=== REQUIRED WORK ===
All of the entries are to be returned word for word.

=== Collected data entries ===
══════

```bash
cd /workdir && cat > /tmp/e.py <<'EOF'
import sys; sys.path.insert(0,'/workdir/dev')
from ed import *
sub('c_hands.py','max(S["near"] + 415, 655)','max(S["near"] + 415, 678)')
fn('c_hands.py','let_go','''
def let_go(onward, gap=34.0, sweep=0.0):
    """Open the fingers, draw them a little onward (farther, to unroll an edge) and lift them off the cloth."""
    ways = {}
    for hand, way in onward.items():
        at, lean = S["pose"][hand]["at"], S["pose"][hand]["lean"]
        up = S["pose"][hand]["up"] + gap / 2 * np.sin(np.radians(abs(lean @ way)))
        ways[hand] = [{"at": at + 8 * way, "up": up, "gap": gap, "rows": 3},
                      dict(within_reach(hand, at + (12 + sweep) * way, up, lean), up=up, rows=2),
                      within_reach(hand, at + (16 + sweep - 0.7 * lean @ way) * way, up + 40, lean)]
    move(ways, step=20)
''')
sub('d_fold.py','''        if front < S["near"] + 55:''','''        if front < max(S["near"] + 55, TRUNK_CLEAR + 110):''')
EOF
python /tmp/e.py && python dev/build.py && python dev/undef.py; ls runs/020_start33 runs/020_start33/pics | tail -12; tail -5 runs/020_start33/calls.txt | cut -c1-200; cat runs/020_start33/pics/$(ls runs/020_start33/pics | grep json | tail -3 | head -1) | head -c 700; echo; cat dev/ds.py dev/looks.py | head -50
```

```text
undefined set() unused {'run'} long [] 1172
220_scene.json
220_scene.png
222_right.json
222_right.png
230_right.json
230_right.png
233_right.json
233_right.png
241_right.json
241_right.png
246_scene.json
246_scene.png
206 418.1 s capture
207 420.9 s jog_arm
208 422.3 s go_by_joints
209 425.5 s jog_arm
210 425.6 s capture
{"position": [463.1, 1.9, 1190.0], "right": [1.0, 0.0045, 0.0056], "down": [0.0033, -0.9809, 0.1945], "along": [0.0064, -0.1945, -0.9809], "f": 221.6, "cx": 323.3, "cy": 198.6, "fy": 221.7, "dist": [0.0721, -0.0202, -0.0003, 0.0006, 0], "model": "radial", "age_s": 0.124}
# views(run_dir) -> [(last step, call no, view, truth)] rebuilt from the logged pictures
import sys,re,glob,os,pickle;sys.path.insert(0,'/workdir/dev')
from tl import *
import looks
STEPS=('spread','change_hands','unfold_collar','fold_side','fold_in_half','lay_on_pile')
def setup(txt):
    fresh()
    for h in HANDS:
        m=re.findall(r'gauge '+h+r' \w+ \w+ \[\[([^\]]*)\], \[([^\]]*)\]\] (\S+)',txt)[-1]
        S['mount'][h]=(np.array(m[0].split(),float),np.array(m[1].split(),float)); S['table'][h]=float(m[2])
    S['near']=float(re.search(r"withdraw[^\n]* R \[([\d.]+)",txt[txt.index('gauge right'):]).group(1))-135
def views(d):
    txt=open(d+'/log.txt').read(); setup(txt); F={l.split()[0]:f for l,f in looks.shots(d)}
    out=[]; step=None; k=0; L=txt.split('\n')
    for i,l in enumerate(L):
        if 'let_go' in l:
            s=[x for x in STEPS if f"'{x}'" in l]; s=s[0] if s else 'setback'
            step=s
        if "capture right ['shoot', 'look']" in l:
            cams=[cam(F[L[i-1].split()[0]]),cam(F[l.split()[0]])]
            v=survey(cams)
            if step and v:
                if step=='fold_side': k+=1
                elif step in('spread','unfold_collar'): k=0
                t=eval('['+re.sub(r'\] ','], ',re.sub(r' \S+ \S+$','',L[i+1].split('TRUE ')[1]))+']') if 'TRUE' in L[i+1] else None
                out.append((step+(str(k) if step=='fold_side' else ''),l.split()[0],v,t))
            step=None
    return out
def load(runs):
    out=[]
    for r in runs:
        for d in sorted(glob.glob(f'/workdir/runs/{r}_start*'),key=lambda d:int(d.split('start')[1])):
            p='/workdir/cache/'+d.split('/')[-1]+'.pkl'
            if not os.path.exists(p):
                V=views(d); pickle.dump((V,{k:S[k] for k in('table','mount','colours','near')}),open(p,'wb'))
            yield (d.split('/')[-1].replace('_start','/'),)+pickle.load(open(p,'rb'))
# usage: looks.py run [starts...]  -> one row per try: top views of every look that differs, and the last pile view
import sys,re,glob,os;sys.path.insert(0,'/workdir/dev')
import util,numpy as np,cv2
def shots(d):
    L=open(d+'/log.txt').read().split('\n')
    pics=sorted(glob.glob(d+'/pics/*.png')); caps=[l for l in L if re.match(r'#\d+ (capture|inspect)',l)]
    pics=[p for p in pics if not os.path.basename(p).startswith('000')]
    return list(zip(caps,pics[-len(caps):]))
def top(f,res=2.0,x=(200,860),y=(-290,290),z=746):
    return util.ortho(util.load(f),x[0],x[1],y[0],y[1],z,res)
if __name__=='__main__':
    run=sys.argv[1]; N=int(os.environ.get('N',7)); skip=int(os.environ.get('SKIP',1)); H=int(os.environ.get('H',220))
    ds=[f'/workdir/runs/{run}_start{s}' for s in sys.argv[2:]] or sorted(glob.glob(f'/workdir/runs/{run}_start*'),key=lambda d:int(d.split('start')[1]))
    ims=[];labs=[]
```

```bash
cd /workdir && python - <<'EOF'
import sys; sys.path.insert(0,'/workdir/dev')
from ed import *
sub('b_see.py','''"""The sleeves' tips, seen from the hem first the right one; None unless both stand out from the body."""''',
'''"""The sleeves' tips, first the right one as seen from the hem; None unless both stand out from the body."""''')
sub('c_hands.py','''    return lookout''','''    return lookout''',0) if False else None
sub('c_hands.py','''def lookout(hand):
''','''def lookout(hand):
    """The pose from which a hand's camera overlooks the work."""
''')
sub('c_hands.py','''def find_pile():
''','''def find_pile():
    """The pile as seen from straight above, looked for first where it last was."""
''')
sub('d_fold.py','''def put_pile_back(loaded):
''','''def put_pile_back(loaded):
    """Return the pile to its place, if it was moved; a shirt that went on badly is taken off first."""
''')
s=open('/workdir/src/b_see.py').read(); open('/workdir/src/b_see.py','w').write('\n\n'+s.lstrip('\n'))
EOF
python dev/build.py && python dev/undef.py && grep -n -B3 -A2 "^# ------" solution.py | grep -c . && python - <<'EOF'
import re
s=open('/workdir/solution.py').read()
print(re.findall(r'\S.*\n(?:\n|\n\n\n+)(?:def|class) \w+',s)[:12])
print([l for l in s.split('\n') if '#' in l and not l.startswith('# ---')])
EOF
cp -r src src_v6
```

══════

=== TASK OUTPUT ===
```bash
cd /workdir && cat > /tmp/e.py <<'EOF'
import sys; sys.path.insert(0,'/workdir/dev')
from ed import *
sub('c_hands.py','max(S["near"] + 415, 655)','max(S["near"] + 415, 678)')
fn('c_hands.py','let_go','''
def let_go(onward, gap=34.0, sweep=0.0):
    """Open the fingers, draw them a little onward (farther, to unroll an edge) and lift them off the cloth."""
    ways = {}
    for hand, way in onward.items():
        at, lean = S["pose"][hand]["at"], S["pose"][hand]["lean"]
        up = S["pose"][hand]["up"] + gap / 2 * np.sin(np.radians(abs(lean @ way)))
        ways[hand] = [{"at": at + 8 * way, "up": up, "gap": gap, "rows": 3},
                      dict(within_reach(hand, at + (12 + sweep) * way, up, lean), up=up, rows=2),
                      within_reach(hand, at + (16 + sweep - 0.7 * lean @ way) * way, up + 40, lean)]
    move(ways, step=20)
''')
sub('d_fold.py','''        if front < S["near"] + 55:''','''        if front < max(S["near"] + 55, TRUNK_CLEAR + 110):''')
EOF
python /tmp/e.py && python dev/build.py && python dev/undef.py; ls runs/020_start33 runs/020_start33/pics | tail -12; tail -5 runs/020_start33/calls.txt | cut -c1-200; cat runs/020_start33/pics/$(ls runs/020_start33/pics | grep json | tail -3 | head -1) | head -c 700; echo; cat dev/ds.py dev/looks.py | head -50
```

```text
undefined set() unused {'run'} long [] 1172
220_scene.json
220_scene.png
222_right.json
222_right.png
230_right.json
230_right.png
233_right.json
233_right.png
241_right.json
241_right.png
246_scene.json
246_scene.png
206 418.1 s capture
207 420.9 s jog_arm
208 422.3 s go_by_joints
209 425.5 s jog_arm
210 425.6 s capture
{"position": [463.1, 1.9, 1190.0], "right": [1.0, 0.0045, 0.0056], "down": [0.0033, -0.9809, 0.1945], "along": [0.0064, -0.1945, -0.9809], "f": 221.6, "cx": 323.3, "cy": 198.6, "fy": 221.7, "dist": [0.0721, -0.0202, -0.0003, 0.0006, 0], "model": "radial", "age_s": 0.124}
# views(run_dir) -> [(last step, call no, view, truth)] rebuilt from the logged pictures
import sys,re,glob,os,pickle;sys.path.insert(0,'/workdir/dev')
from tl import *
import looks
STEPS=('spread','change_hands','unfold_collar','fold_side','fold_in_half','lay_on_pile')
def setup(txt):
    fresh()
    for h in HANDS:
        m=re.findall(r'gauge '+h+r' \w+ \w+ \[\[([^\]]*)\], \[([^\]]*)\]\] (\S+)',txt)[-1]
        S['mount'][h]=(np.array(m[0].split(),float),np.array(m[1].split(),float)); S['table'][h]=float(m[2])
    S['near']=float(re.search(r"withdraw[^\n]* R \[([\d.]+)",txt[txt.index('gauge right'):]).group(1))-135
def views(d):
    txt=open(d+'/log.txt').read(); setup(txt); F={l.split()[0]:f for l,f in looks.shots(d)}
    out=[]; step=None; k=0; L=txt.split('\n')
    for i,l in enumerate(L):
        if 'let_go' in l:
            s=[x for x in STEPS if f"'{x}'" in l]; s=s[0] if s else 'setback'
            step=s
        if "capture right ['shoot', 'look']" in l:
            cams=[cam(F[L[i-1].split()[0]]),cam(F[l.split()[0]])]
            v=survey(cams)
            if step and v:
                if step=='fold_side': k+=1
                elif step in('spread','unfold_collar'): k=0
                t=eval('['+re.sub(r'\] ','], ',re.sub(r' \S+ \S+$','',L[i+1].split('TRUE ')[1]))+']') if 'TRUE' in L[i+1] else None
                out.append((step+(str(k) if step=='fold_side' else ''),l.split()[0],v,t))
            step=None
    return out
def load(runs):
    out=[]
    for r in runs:
        for d in sorted(glob.glob(f'/workdir/runs/{r}_start*'),key=lambda d:int(d.split('start')[1])):
            p='/workdir/cache/'+d.split('/')[-1]+'.pkl'
            if not os.path.exists(p):
                V=views(d); pickle.dump((V,{k:S[k] for k in('table','mount','colours','near')}),open(p,'wb'))
            yield (d.split('/')[-1].replace('_start','/'),)+pickle.load(open(p,'rb'))
# usage: looks.py run [starts...]  -> one row per try: top views of every look that differs, and the last pile view
import sys,re,glob,os;sys.path.insert(0,'/workdir/dev')
import util,numpy as np,cv2
def shots(d):
    L=open(d+'/log.txt').read().split('\n')
    pics=sorted(glob.glob(d+'/pics/*.png')); caps=[l for l in L if re.match(r'#\d+ (capture|inspect)',l)]
    pics=[p for p in pics if not os.path.basename(p).startswith('000')]
    return list(zip(caps,pics[-len(caps):]))
def top(f,res=2.0,x=(200,860),y=(-290,290),z=746):
    return util.ortho(util.load(f),x[0],x[1],y[0],y[1],z,res)
if __name__=='__main__':
    run=sys.argv[1]; N=int(os.environ.get('N',7)); skip=int(os.environ.get('SKIP',1)); H=int(os.environ.get('H',220))
    ds=[f'/workdir/runs/{run}_start{s}' for s in sys.argv[2:]] or sorted(glob.glob(f'/workdir/runs/{run}_start*'),key=lambda d:int(d.split('start')[1]))
    ims=[];labs=[]
```

```bash
cd /workdir && python - <<'EOF'
import sys; sys.path.insert(0,'/workdir/dev')
from ed import *
sub('b_see.py','''"""The sleeves' tips, seen from the hem first the right one; None unless both stand out from the body."""''',
'''"""The sleeves' tips, first the right one as seen from the hem; None unless both stand out from the body."""''')
sub('c_hands.py','''    return lookout''','''    return lookout''',0) if False else None
sub('c_hands.py','''def lookout(hand):
''','''def lookout(hand):
    """The pose from which a hand's camera overlooks the work."""
''')
sub('c_hands.py','''def find_pile():
''','''def find_pile():
    """The pile as seen from straight above, looked for first where it last was."""
''')
sub('d_fold.py','''def put_pile_back(loaded):
''','''def put_pile_back(loaded):
    """Return the pile to its place, if it was moved; a shirt that went on badly is taken off first."""
''')
s=open('/workdir/src/b_see.py').read(); open('/workdir/src/b_see.py','w').write('\n\n'+s.lstrip('\n'))
EOF
python dev/build.py && python dev/undef.py && grep -n -B3 -A2 "^# ------" solution.py | grep -c . && python - <<'EOF'
import re
s=open('/workdir/solution.py').read()
print(re.findall(r'\S.*\n(?:\n|\n\n\n+)(?:def|class) \w+',s)[:12])
print([l for l in s.split('\n') if '#' in l and not l.startswith('# ---')])
EOF
cp -r src src_v6
```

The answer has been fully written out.